Дорога, хаос, шум, огласка и напряжение ума - всё дрянь идёт! Вот! Он! Валет пиковый: брюнет…
- Ах, нет! Брюнет?
-…брюнет дурного поведенья, безнравственный, лишённый деликатности, пренебрегающий святым… а вот и туз пиковый с ним, рядом – не первый брак!
- Ах, этого не может быть!
- «Повешенный» - 12-й Аркан…
- Да, я знаю – это жертвы, испытанья… Я знаю, я на всё готова!
- …насильство и неблагодарность, ужасная случайность! Восьмёрки две…
- Знакомство?
- Семёрки - четыре целых рядом…
- Интрига?
- Король пиковый… кознедей… вот козни от кого, вот кто строит куры…
И бабушка снова раскладывает карты, плюёт на пальцы, раскладывает и снова плюёт, раскладывает и плюёт, раскладывает и плюёт: «…земные вещи так непрочны… возрожденье вечно, жестокие враги, изнеможение ума, снова враги, невинность, разорванное платье… замешательство, опустошение…»
Часы на здании администрации города бьют полночь.
«…дисгармония… в себе… самой… доходит… до… разлада… отсрочка… замедление… сопротивление…»
«От жары мысли путались, слипались. – Сплести, что ли, венок? Но для этого надо подняться. Пойти. Нарвать.

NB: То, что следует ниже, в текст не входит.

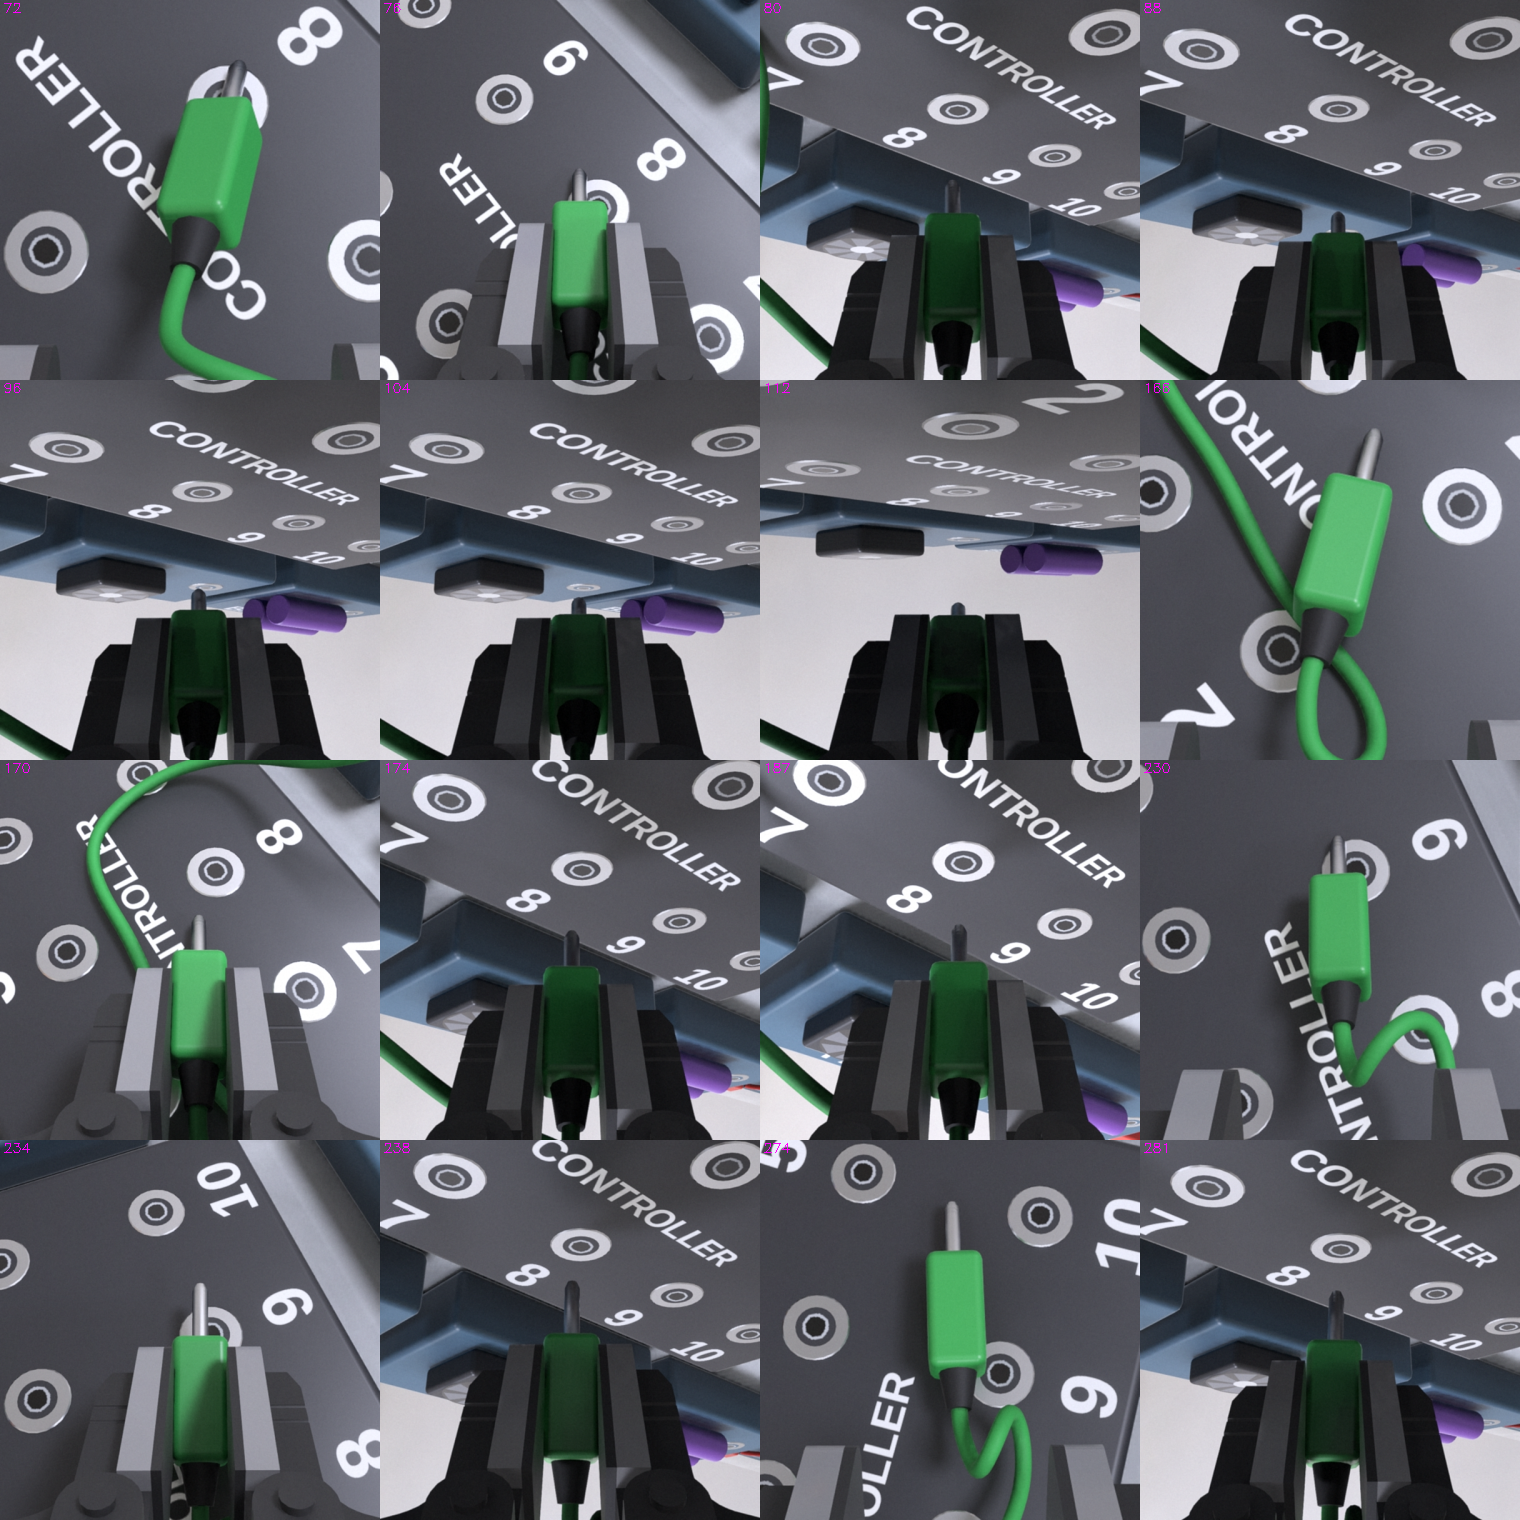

Одуванчиков» .
Неожиданно, порывчиком, сквознячком влетает сиреневый ветер, звенят стёкла, лампочка на мгновение гаснет, а когда зажигается – карты лежат на столе все перемешанные, перевёрнутые, разбросанные и только у испуганной бабушки Светы в руке девятка пик, и бабушка по инерции, произносит: «…С королём. Девятка. Пик. Несправедливость. Наговор…»
Этой ночью внучке приснился бы Император (сослагательное наклонение «приснился бы», прошу заметить), четвёртый Аркан, похожий на… господина с зонтиком, с трёххвостой метёлкой метеол в одной руке и букетом сирени, вместо ключа жизни, в другой; приснилась бы Папесса, двойная буква и второй Аркан. Луна. Изида с книгой. С книгой на коленях, похожая на бабушку, которая была бы жена фараона и говорила бы стихами:
Пятнадцатый Аркан, Тифон.
Фатальный. Змей.
Судьба. И пропасть. И…
Тайна…
…а между тем, чёрные пионы в набедренных повязках… с раскосыми глазами… атлеты… и стройные их тела, и мускулистые ноги, и красивые животы… теперь внучка утопала бы в постели цветов… Ах, бабочка (не бабушка, а бабочка)… Ах, бабочка прикосновений! Оле-ой! Золотой колос, непочатый жар, язвящий дрожащим наслаждением! Оле-ой! Оле-ай! Оле-э!.. потом, к сожалению, оказалось бы, что чёрные атлеты совсем не атлеты, но всякая пиковая и трефовая мелочь, которая наступает, вмешивается не в своё дело и сулит сплетни, переезды, измены, опоздания, потери, казённый дом и безумную любовь в уединении… Четвёртый Аркан, при этом, морщился бы, грозил трёххвостой метёлкой, а между рогами Изиды-бабушки трепетала бы и шипела огненным язычком змейка-урей: «…страсть пагубная, цепь желаний!». Сирень расцветала бы, распускались бы цветки, и на одном цветке могло бы быть пять лепестков, их надо было бы съесть и тогда…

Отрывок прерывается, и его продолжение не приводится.